The headline in Le Figaro summed it up. “Macron: le changement dans la continuité,” or, as my old French teacher “Dutchy” Holland used to say, “plus ça change, boys, plus c’est la même chose.”
But you know what I mean.
Election fever ought to be taking hold by now. But if it is, I have yet to see the signs. There are no posters on display in the town square and no information leaflets confirming the relevant days, the location of the polling stations and the hours on which they will be open.
This will change — and yet not. The President isn’t expected to show up at our maison communale, though the local gendarmes would surely relish the excitement and the mayor would be ironing his sash. Nor can we expect visits from the far-right firebrand Éric Zemmour or his fractionally less extreme rival, Marine Le Pen, to say nothing of the current darling of the Left, Jean-Luc Mélenchon.
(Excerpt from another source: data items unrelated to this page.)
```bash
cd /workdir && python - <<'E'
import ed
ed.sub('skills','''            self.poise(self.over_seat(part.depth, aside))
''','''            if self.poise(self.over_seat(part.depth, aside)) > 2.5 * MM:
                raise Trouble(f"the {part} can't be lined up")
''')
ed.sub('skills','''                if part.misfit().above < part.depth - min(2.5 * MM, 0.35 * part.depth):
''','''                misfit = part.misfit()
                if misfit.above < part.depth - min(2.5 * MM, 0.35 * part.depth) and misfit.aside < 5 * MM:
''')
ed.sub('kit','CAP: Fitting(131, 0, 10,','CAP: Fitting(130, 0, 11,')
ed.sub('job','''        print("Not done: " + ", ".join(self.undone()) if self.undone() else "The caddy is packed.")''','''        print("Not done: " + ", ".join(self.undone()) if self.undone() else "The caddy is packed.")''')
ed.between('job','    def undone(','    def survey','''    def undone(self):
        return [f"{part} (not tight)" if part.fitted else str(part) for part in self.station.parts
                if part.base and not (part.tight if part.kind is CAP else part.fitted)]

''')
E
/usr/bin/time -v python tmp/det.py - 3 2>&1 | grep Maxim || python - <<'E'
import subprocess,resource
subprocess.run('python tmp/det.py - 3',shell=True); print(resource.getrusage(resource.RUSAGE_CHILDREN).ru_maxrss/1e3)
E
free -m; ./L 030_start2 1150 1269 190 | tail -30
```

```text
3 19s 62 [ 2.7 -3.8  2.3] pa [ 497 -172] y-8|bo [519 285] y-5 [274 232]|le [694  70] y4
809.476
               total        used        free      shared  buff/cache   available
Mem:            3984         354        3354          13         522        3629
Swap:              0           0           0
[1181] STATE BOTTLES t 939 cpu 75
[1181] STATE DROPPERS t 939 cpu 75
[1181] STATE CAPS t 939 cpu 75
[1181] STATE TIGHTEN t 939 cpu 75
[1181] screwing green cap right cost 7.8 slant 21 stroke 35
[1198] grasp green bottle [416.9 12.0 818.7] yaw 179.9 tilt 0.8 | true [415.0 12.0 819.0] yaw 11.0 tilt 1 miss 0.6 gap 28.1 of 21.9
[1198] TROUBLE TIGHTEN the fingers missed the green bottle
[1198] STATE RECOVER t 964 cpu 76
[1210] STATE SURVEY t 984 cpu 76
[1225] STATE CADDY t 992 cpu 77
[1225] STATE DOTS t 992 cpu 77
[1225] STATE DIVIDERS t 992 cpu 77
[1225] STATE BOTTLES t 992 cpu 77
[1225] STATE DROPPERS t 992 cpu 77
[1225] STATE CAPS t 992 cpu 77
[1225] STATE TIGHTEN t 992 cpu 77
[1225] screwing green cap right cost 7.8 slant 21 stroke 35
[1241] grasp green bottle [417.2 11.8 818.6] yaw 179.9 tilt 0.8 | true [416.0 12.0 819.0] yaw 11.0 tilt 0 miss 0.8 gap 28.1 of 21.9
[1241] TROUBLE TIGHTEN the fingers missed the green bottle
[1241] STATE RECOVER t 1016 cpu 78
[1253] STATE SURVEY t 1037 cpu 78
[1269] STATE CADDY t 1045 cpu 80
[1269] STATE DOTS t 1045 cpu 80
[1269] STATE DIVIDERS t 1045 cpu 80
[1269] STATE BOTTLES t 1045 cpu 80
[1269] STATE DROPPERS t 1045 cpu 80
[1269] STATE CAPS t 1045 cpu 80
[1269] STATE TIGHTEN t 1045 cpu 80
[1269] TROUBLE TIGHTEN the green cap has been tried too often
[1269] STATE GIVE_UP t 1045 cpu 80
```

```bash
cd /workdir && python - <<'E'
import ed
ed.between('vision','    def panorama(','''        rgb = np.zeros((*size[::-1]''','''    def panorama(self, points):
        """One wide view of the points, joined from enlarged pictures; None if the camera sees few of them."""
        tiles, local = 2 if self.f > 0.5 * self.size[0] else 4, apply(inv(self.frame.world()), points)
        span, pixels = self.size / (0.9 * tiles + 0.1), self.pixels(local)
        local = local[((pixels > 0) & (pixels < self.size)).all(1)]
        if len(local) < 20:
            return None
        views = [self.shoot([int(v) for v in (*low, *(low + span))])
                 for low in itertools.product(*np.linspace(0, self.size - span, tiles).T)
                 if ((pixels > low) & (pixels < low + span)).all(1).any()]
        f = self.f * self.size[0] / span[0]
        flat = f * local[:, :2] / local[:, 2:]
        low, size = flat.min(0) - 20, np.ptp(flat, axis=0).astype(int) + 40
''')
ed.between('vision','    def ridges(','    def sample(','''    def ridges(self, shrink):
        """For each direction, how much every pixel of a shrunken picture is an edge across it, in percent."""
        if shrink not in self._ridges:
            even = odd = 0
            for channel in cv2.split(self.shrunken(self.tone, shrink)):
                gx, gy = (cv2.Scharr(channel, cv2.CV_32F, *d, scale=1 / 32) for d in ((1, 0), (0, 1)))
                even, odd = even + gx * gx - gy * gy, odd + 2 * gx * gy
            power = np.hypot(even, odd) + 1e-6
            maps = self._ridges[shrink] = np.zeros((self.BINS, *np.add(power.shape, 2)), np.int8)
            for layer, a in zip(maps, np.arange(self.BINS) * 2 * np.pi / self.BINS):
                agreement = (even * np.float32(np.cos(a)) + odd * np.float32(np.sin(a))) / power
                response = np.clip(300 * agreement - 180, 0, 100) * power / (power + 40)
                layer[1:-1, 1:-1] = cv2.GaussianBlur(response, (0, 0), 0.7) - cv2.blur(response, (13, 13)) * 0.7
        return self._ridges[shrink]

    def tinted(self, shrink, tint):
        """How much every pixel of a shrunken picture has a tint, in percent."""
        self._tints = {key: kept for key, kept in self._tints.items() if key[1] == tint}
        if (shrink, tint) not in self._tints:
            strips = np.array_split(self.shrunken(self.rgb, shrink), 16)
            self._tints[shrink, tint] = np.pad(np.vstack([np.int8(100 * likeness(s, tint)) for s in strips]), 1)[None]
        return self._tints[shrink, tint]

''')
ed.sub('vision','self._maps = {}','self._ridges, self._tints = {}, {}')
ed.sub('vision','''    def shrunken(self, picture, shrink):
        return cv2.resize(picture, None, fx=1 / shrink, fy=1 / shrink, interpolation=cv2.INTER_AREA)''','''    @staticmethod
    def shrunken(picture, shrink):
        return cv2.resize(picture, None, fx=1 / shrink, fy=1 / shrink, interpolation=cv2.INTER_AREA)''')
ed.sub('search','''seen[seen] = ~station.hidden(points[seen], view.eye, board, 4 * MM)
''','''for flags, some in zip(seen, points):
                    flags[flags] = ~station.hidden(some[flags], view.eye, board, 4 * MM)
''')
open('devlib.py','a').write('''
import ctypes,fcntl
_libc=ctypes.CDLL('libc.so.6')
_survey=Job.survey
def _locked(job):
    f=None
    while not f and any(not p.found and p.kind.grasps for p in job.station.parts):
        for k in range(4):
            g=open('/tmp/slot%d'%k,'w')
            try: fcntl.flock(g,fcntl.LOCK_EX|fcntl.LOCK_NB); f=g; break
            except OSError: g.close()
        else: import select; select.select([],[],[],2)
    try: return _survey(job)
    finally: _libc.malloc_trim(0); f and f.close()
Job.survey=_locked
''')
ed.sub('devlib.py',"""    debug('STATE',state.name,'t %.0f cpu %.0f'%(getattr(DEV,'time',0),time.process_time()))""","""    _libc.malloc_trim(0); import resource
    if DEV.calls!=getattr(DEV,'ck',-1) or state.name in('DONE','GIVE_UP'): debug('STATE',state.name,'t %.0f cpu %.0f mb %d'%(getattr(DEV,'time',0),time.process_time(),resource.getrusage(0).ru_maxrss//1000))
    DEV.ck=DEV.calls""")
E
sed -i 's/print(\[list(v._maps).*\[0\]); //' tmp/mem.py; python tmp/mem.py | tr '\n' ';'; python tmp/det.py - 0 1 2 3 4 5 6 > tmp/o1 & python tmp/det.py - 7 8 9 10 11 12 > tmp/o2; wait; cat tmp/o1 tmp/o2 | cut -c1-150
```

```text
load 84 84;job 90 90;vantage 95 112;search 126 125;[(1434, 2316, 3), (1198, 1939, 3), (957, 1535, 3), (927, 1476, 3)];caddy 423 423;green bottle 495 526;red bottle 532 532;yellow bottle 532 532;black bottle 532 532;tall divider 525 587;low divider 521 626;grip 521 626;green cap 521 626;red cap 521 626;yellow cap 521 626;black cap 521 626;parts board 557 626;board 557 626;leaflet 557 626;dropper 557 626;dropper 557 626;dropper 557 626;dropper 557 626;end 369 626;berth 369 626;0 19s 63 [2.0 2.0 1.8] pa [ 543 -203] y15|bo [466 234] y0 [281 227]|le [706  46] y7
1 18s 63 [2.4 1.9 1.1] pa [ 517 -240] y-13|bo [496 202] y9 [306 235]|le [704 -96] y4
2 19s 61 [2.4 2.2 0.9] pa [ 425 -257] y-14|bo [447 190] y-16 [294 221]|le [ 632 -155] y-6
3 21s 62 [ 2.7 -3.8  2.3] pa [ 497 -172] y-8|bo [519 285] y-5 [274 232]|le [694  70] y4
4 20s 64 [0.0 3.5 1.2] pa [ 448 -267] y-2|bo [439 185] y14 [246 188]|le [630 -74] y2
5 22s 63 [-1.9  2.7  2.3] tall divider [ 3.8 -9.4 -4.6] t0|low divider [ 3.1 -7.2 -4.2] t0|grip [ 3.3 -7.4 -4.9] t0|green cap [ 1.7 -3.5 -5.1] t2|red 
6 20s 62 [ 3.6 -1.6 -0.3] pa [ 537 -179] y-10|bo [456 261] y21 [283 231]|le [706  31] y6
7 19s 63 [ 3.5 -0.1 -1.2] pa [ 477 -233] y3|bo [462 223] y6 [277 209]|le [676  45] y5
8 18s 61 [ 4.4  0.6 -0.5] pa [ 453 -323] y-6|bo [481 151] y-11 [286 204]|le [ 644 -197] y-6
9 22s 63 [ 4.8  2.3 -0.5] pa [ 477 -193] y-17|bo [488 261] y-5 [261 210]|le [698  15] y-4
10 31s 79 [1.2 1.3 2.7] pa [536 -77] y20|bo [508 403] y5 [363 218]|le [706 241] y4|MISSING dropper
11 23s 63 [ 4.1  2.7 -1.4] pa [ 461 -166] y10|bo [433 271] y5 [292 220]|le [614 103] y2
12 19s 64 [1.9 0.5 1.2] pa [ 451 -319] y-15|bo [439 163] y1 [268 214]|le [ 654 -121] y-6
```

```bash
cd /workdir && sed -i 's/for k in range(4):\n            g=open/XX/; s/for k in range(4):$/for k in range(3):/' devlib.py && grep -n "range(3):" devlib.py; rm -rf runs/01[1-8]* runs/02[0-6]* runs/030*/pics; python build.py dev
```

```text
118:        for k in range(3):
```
The drama, if that is what it is, will be largely confined to our television screens. Such rallies as are planned will be confined to the cities — Nantes, Rennes and Brest — leaving the rural heartland prey to those competing for seats in the National Assembly in elections not due until June.
That is not to say that our votes (or, rather, their votes, as my wife and I remain scandalously disenfranchised) can be taken for granted. It’s just that there aren’t enough of us to make a difference. The Argoat, meaning, in Breton, the area by the forest (or neck of the woods), has a population of less than 75,000, and falling. Seen from Paris, we barely exist.
The only time Macron visited the Côtes-d’Armor department, of which the Argoat is part, was in April 2019, when he addressed a gathering of the region’s mayors in the coastal metropolis of St Brieuc, which just happens to be connected to the capital by TGV. At the time, the gilets-jaunes were in full flood and there were fears that protests might get out of hand. But in the event, not many demonstrators turned up and the President was back in Paris, unmolested, in good time for dinner.
In 2017, our department didn’t quite echo the national mood. In the first round, Macron, leading the charge for his recently formed En Marche movement, scored 28 per cent of the vote, with the quasi-Marxist Mélenchon, rather than Le Pen, in second place. In the nationally-determined runoff, with Mélenchon excluded from the ballot, it was a walkover for the arriviste ex-banker, who achieved a whopping 73.47 per cent of votes cast, against 26.53 per cent for Le Pen.
In our village, on a high turnout, Mélenchon actually came out on top in the opening round, taking nearly 29 per cent of the vote against 23 per cent for Macron, with Le Pen, on less than 17 per cent, in third place. But when I tell you that there are less than 200 entries in our local phonebook, you will perhaps appreciate how marginal our contribution was to the outcome.
Last time out, being unable to vote myself, I elected to cover the second round in Carhaix, a town of 8,500 souls in neighbouring Finistere some twenty kilometres to the south. The problem was that no one I asked would tell me how they intended to vote. When I enquired, they looked shocked, as if I had asked them the last time they had had sex. The vote, it transpired, was not only a private matter, but sacred, like the Confessional. By lunchtime, I almost expected them to genuflect on the way in and to cross themselves on the way out.
On April 10, a little over three weeks from now, the final result, we are assured, will be little different from 2017, except that in Round One there may (possibly) be some alteration in the order of precedence, with Mélenchon going forward to round two, having risen above the Zemmour-Le Pen cat-fight and the increasingly sorry challenge of the centre-right’s Valerie Pécresse.
But who knows? The war in Ukraine is making waves across Europe, even here in the Argoat, where the first refugees are expected any day. Prices are rising in the shops. Diesel is becoming a precious commodity, its fluctuations a recurring topic of conversation in bars and doctors’ waiting rooms. People are wondering if they can afford to go on holiday this year.
Next month, as the ballot boxes, or urnes (not to be confused with the pots containing the ashes of the dear-departed), come to be counted, the result may reflect short-term anger and frustration rather than rational political judgement. And, on a bad day, that could yet spell danger for Macron. When the President offers them more, many of the French will be asking themselves if he doesn’t just mean more of the same.